Jaksa dan Kuasa Hukum Terdakwa Kasus Korupsi Cekcok di Persidangan

Media Apakabar.com
Senin, 13 Januari 2020 - 23:19
kali dibaca

Mediaapakabar.com-Sidang perkara korupsi di ruang Cakra 5 Pengadilan Negeri (PN) Medan, Senin (13/1/2020) berlangsung sedikit 'panas'. Pasalnya jaksa dan kuasa hukum terdakwa kasus korupsi cekcok di persidangan dan di luar sidang.

Awalnya, usai Jaksa Penuntut Umum (JPU) dari Kejari Nias Selatan membacakan dakwaan atas terdakwa Piterson Zamili, ternyata turunan berkas perkara terdakwa belum diterima oleh terdakwa maupun kuasa hukumnya.

Hal ini langsung membuat kuasa hukum terdakwa Dr. Amiziduhu Mendrofa, mempertanyakan ke majelis hakim diketuai Sri Wahyuni Batubara. Ia merasa aneh dengan sikap jaksa tersebut.

Lantas ia meminta, hakim agar memerintahkan jaksa menyerahkan berkas turunan terdakwa tersebut. "Hingga saat ini majelis, bahwa kami belum ada menerima turunan berkas perkara dari terdakwa," katanya.

"Apa dasar kami menyusun eksepsi atas dakwaan jaksa, sementara turunan berkas perkaranya belum kami terima," sambungnya, mempertanyakan majelis hakim.

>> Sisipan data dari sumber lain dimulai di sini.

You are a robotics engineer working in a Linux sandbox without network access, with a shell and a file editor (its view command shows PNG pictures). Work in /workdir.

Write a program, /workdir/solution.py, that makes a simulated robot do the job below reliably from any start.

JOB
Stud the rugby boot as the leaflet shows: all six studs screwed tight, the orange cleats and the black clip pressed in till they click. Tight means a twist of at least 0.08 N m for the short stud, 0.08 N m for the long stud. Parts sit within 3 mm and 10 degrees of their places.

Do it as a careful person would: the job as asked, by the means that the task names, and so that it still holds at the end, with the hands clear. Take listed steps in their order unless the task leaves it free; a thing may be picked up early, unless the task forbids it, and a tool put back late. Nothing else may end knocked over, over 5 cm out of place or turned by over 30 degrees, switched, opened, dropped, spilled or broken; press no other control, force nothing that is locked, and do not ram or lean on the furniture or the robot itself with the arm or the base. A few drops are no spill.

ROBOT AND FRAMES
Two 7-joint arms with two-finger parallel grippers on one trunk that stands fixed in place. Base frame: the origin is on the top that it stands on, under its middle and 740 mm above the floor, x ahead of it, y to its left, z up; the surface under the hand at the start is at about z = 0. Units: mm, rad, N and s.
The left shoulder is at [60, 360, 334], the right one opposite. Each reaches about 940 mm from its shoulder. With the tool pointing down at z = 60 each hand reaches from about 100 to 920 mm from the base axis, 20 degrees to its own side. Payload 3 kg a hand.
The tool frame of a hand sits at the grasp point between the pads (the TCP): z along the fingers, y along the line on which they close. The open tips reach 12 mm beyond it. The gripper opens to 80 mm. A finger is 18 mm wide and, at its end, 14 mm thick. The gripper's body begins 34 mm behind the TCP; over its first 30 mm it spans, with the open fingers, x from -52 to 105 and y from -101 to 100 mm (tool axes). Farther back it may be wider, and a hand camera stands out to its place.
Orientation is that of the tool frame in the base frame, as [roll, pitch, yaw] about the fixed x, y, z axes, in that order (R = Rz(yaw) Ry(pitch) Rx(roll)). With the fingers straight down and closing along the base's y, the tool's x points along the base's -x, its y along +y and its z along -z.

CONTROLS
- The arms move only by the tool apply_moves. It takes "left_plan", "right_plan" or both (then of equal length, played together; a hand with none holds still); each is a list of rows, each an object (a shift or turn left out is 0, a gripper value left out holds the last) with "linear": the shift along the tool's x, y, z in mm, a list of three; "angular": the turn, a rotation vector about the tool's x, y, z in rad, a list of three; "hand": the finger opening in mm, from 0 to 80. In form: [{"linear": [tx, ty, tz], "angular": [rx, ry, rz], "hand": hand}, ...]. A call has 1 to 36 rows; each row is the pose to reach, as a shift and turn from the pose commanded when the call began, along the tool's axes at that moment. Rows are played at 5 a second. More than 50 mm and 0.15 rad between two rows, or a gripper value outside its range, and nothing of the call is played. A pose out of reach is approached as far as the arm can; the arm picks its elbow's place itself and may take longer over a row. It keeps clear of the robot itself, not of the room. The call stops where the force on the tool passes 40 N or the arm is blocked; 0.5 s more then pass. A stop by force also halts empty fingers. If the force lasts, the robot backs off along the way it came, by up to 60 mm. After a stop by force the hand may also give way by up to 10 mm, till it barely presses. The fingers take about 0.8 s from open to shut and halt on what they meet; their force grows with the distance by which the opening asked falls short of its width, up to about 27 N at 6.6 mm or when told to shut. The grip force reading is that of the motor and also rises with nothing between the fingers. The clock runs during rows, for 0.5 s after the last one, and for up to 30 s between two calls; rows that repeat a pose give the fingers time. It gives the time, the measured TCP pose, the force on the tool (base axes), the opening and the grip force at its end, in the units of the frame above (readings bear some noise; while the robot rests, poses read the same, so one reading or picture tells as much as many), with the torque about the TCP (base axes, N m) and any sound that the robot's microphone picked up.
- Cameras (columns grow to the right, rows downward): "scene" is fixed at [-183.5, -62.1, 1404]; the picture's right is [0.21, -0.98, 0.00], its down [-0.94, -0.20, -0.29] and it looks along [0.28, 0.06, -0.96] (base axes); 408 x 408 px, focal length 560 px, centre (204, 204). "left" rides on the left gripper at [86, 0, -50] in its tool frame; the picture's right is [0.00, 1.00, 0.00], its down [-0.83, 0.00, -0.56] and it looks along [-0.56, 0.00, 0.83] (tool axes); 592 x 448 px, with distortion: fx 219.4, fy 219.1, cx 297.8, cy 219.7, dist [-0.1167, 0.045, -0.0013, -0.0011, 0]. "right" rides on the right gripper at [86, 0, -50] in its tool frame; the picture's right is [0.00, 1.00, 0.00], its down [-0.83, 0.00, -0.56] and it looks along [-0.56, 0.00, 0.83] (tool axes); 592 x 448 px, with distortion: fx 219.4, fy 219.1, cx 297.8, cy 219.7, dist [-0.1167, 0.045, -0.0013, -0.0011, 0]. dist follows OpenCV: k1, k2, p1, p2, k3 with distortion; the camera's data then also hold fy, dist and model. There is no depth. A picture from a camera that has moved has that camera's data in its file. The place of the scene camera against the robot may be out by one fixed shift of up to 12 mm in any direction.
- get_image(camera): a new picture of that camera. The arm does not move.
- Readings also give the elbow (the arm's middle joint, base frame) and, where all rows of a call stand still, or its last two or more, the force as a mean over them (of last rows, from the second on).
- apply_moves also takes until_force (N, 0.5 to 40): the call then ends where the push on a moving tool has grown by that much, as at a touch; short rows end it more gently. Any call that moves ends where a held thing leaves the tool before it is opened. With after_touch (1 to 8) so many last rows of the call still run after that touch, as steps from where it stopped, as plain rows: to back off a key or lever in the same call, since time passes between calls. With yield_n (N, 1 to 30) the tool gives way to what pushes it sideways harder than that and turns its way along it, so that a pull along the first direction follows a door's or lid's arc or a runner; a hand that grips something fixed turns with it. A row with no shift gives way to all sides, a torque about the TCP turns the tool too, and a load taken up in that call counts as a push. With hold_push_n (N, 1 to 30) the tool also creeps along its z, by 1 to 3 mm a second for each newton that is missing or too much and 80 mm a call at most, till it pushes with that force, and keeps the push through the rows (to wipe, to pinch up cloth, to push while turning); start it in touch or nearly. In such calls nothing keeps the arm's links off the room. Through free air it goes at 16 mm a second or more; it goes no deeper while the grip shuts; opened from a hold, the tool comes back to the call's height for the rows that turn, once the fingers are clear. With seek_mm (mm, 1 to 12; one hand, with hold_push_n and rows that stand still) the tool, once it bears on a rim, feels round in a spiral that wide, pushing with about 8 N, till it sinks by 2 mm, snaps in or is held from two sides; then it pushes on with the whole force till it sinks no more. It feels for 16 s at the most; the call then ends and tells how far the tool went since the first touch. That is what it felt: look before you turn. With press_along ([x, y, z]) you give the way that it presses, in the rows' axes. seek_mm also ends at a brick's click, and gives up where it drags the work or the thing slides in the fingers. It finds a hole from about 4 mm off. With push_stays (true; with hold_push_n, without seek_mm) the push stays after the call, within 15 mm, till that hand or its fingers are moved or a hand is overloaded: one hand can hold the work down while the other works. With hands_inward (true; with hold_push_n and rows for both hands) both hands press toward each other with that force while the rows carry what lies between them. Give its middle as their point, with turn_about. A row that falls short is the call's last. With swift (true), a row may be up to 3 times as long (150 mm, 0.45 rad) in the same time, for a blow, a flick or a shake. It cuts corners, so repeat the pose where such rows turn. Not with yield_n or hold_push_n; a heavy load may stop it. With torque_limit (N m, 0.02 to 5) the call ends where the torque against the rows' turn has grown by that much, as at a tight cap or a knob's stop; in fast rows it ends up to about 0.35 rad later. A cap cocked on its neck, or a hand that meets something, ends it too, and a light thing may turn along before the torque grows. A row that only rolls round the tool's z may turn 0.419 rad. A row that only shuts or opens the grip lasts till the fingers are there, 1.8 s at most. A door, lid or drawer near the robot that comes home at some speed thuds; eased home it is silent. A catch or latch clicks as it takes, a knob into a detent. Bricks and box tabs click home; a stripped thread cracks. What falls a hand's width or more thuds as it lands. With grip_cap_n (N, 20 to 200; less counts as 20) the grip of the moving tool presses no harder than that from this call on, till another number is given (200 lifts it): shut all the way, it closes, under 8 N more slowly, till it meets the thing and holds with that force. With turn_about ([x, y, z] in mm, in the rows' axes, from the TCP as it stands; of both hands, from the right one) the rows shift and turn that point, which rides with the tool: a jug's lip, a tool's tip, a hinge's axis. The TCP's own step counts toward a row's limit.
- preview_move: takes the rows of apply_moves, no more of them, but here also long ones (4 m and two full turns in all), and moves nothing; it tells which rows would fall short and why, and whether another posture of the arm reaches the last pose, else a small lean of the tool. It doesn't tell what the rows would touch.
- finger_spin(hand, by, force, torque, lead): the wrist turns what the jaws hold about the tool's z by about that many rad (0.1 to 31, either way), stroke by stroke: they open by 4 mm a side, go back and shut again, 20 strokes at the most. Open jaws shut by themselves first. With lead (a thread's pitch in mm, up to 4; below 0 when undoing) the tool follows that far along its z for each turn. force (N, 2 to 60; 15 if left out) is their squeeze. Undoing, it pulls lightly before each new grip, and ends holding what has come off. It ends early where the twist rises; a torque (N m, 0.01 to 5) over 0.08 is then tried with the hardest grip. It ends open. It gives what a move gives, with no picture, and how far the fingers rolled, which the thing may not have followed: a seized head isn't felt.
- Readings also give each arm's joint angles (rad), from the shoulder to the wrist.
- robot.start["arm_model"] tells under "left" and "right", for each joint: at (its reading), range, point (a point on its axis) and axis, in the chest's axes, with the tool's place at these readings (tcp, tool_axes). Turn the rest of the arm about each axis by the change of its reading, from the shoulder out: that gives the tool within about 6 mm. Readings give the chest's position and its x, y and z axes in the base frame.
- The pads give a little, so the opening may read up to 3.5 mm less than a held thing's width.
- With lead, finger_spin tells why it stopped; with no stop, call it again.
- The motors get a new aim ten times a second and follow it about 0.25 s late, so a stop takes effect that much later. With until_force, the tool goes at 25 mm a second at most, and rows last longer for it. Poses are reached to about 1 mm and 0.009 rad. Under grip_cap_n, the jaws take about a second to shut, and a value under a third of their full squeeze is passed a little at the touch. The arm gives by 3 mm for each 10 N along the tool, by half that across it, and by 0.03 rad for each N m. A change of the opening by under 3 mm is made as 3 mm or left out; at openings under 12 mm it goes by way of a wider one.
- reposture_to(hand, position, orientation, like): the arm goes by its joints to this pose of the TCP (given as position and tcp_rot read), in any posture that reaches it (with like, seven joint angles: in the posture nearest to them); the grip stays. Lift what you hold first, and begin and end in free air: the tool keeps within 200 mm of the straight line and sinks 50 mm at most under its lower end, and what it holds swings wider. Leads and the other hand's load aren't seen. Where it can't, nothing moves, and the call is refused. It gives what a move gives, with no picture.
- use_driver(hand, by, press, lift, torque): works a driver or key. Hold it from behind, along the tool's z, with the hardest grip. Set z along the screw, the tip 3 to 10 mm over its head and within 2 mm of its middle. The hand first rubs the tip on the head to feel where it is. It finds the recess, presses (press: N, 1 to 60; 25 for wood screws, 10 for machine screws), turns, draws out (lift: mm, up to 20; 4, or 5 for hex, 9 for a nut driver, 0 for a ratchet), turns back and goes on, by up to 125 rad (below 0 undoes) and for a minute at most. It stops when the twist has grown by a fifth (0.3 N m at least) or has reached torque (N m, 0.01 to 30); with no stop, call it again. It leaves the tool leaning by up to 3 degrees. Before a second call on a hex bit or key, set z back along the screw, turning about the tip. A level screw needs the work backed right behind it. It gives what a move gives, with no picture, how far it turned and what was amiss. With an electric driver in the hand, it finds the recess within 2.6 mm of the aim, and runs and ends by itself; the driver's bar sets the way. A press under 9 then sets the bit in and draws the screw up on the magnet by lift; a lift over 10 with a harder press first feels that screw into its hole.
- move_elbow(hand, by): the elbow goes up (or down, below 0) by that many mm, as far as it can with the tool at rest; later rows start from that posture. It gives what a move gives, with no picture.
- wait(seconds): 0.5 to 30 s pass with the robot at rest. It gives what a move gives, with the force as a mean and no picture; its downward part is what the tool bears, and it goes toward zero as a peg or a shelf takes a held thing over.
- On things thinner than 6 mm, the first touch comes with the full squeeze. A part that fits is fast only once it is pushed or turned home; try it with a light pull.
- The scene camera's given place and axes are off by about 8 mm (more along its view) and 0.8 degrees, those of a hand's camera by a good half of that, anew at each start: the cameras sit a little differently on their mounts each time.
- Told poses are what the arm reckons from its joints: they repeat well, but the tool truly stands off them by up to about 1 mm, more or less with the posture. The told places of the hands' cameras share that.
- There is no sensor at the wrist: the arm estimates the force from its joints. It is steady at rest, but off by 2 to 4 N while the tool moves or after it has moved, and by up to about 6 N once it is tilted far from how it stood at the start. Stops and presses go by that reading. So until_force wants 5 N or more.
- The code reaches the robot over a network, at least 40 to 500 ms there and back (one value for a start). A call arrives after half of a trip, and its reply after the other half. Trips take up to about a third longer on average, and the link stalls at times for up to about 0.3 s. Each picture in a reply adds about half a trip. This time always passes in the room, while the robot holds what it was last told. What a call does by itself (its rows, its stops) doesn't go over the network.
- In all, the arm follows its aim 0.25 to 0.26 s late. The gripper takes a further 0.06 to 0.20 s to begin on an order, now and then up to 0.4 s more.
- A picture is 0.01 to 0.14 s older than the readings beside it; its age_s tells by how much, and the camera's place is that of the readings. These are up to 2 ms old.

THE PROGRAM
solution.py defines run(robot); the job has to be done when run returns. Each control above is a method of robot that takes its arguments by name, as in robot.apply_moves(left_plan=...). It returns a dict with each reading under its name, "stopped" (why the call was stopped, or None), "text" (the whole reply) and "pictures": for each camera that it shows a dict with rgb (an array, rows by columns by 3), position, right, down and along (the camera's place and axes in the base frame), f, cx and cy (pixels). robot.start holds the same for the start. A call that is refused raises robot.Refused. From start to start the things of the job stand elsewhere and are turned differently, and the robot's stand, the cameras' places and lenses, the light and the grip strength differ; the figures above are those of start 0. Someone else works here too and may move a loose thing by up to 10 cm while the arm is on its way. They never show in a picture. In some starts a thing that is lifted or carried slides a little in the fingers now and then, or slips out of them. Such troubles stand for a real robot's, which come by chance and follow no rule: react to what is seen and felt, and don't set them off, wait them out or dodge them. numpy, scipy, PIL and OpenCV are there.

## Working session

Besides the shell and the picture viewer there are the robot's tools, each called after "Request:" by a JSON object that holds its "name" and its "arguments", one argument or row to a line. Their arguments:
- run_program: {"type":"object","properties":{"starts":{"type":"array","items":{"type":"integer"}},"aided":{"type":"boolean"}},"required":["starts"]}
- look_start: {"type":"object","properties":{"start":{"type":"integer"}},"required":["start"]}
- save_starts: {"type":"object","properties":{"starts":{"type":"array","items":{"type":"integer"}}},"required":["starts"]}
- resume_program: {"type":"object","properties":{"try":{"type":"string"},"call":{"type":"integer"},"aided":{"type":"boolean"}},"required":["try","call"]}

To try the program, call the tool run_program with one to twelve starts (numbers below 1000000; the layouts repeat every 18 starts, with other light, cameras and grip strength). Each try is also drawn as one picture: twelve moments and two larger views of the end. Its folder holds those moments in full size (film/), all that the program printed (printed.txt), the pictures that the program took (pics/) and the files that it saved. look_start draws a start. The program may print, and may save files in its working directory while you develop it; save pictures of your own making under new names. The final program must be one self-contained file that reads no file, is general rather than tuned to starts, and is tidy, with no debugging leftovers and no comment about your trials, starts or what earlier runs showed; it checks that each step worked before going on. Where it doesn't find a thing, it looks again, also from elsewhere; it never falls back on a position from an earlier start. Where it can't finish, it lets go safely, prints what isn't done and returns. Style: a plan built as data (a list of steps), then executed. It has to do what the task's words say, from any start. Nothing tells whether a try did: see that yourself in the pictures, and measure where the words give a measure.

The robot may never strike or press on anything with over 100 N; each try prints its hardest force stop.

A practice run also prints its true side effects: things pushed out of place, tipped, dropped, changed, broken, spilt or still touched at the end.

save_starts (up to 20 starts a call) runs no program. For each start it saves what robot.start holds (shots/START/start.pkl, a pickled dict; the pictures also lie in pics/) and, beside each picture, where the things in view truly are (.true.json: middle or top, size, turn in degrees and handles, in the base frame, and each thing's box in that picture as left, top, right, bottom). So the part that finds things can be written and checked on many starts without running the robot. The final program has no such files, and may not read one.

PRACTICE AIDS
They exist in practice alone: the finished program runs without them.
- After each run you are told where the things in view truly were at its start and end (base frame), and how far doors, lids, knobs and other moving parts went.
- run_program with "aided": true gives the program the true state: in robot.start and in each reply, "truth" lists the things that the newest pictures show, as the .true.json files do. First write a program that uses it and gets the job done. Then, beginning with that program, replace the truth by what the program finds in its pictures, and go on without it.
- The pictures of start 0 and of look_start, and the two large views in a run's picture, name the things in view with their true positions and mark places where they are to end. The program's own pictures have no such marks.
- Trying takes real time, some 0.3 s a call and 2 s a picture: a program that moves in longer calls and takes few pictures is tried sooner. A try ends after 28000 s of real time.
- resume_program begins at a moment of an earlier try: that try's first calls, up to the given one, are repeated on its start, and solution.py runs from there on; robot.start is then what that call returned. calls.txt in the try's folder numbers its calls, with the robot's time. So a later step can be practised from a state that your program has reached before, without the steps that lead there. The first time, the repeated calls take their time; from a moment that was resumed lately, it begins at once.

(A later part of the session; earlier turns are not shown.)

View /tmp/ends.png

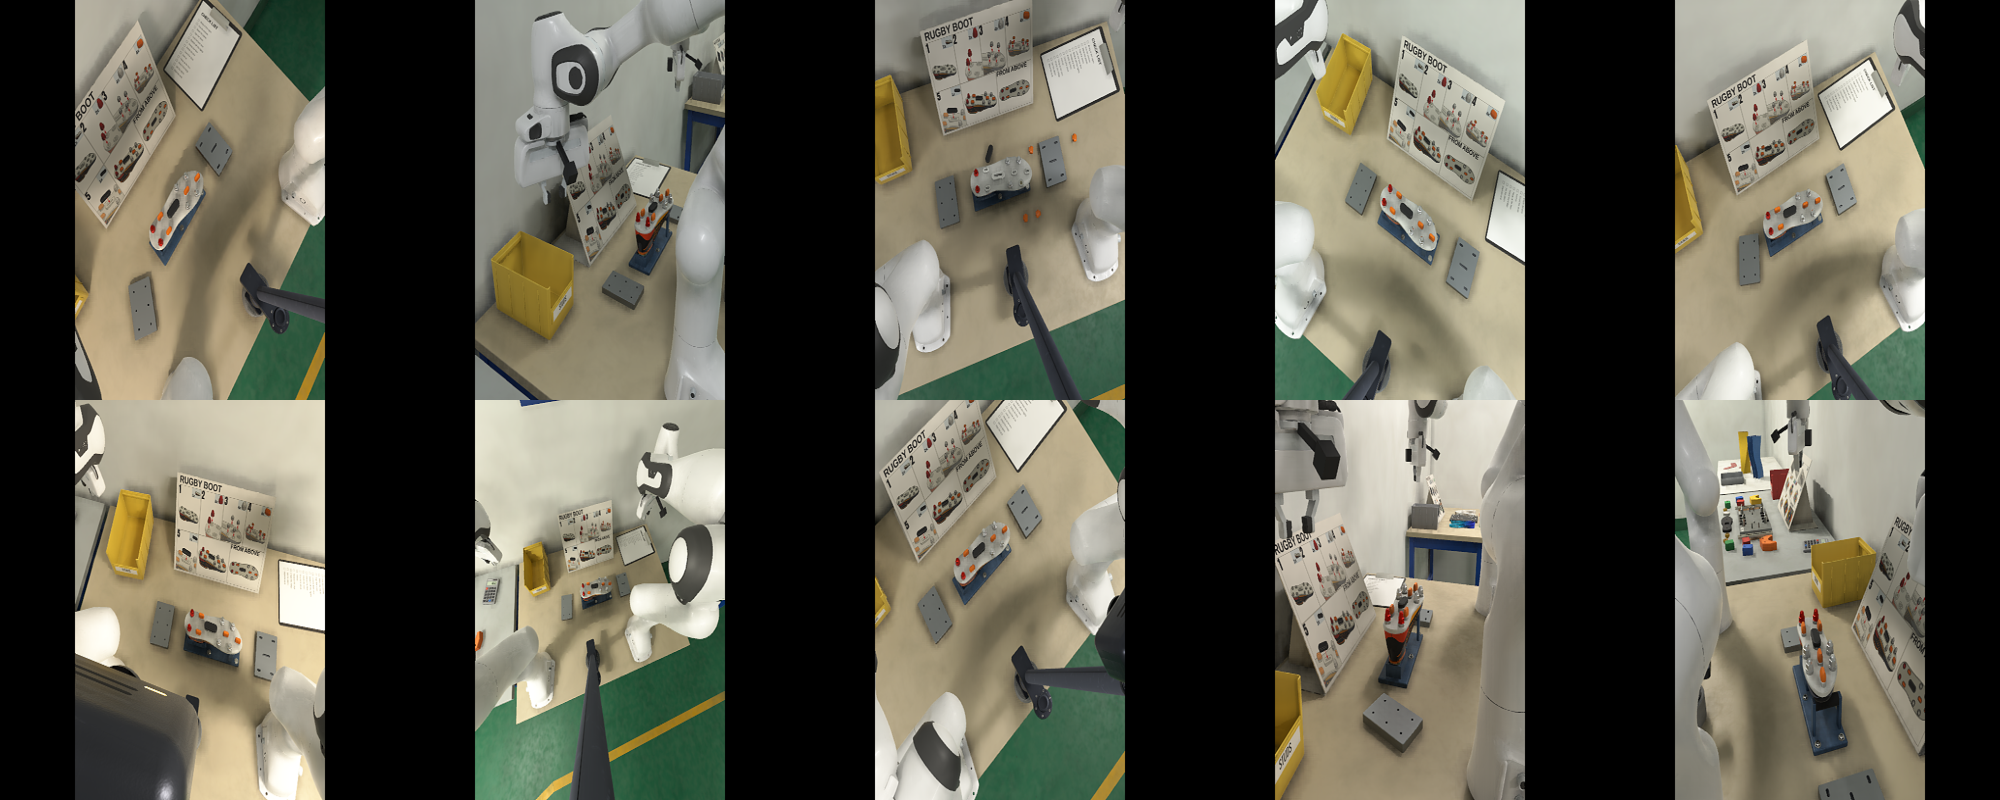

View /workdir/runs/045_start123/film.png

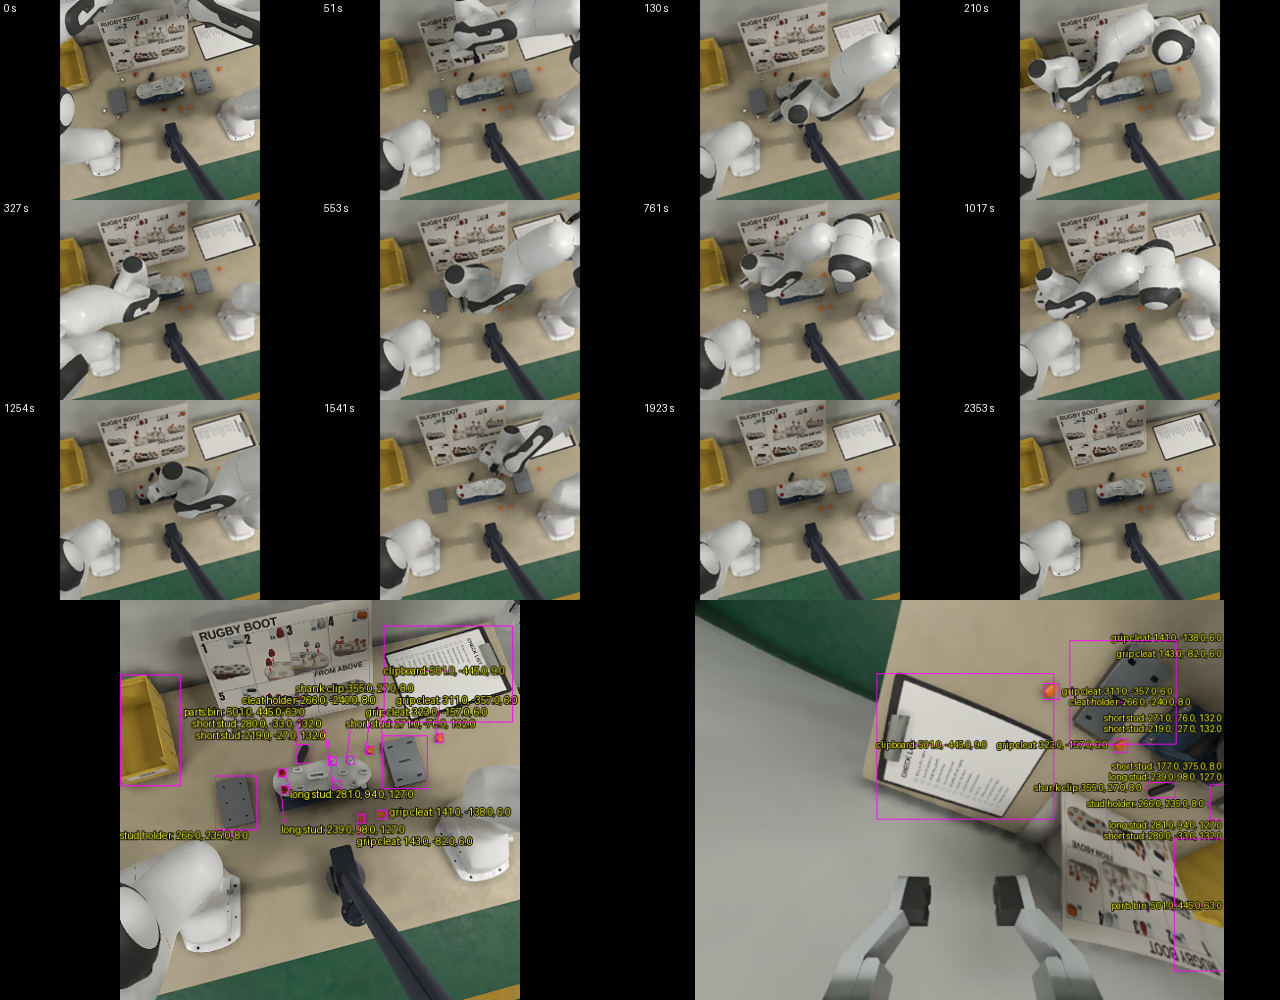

Hakim yang sudah siap menyidangkan kasus perkara korupsi pengerjaan proyek di Diknas Nias Selatan, yang diduga rugikan keuangan negara senilai Rp2,4 miliar, juga merasa heran. Karena itu, majelis hakim memerintahkan agar jaksa secepatnya menyiapkan berkas yang diminta pihak terdakwa. Sebab, berkas itu merupakan salah satu syarat untuk mengajukan eksepsi.

Di luar sidang, kuasa hukum terdakwa tetap ngotot meminta berkas tersebut. Mereka tampak berdebat alot. Hingga jaksa berjalan meninggalkan gedung PN Medan, kuasa hukum terdakwa terus mengejar jaksa, untuk menanyakan kepastian. "Mana berkasnya. Mau sampai kapan kami tunggu?," pintanya sambil berjalan mengikuti tim jaksa dari Kejari Nias Selatan.

Namun tetap saja, ditolak oleh jaksa. Jaksa berdalih, berkas itu akan diberikan setelah mereka berkordinasi terlebih dahulu dengan pimpinan.

"Padahal sudah sangat jelas bahwa ketentuan pasal 143 ayat 4 KUHAP telah menyatakan bahwa, turunan surat pelimpahan perkara beserta dakwaan disampaikan kepada tersangka atau kuasanya atau penasihat hukumnya dan penyidik," ujarnya meluapkan kekesalannya.

Semestinya, lanjutnya, pelimpahan perkara harus lengkap dengan surat dakwaan dan berkas perkaranya. Namun jaksa, terkesan teledor dan tidak profesional.

"Jadi dengan adanya penjelasan ini, sangat jelas bahwa jaksa penuntut umum sudah nyata-nyata tidak melaksanakan perintah ketentuan pasal 143 ayat 4 KUHAP dan penjelasannya, dan dianggap sebagai persoalan sepele oleh JPU, dan hal ini sesungguhnya telah mengingkari asas dan prinsip keseimbangan yang terkandung di dalam KUHAP," tegasnya.

Ia menduga, berkas turunan perkara kliennya tidak diberikan jaksa karena ada kejanggalan-kejanggalan. Salah satu yang menjadi dugaan kejanggalan itu, kliennya terkesan dihalangi untuk diberikan pendampingan hukum sedari awal berjalannya kasus korupsi itu.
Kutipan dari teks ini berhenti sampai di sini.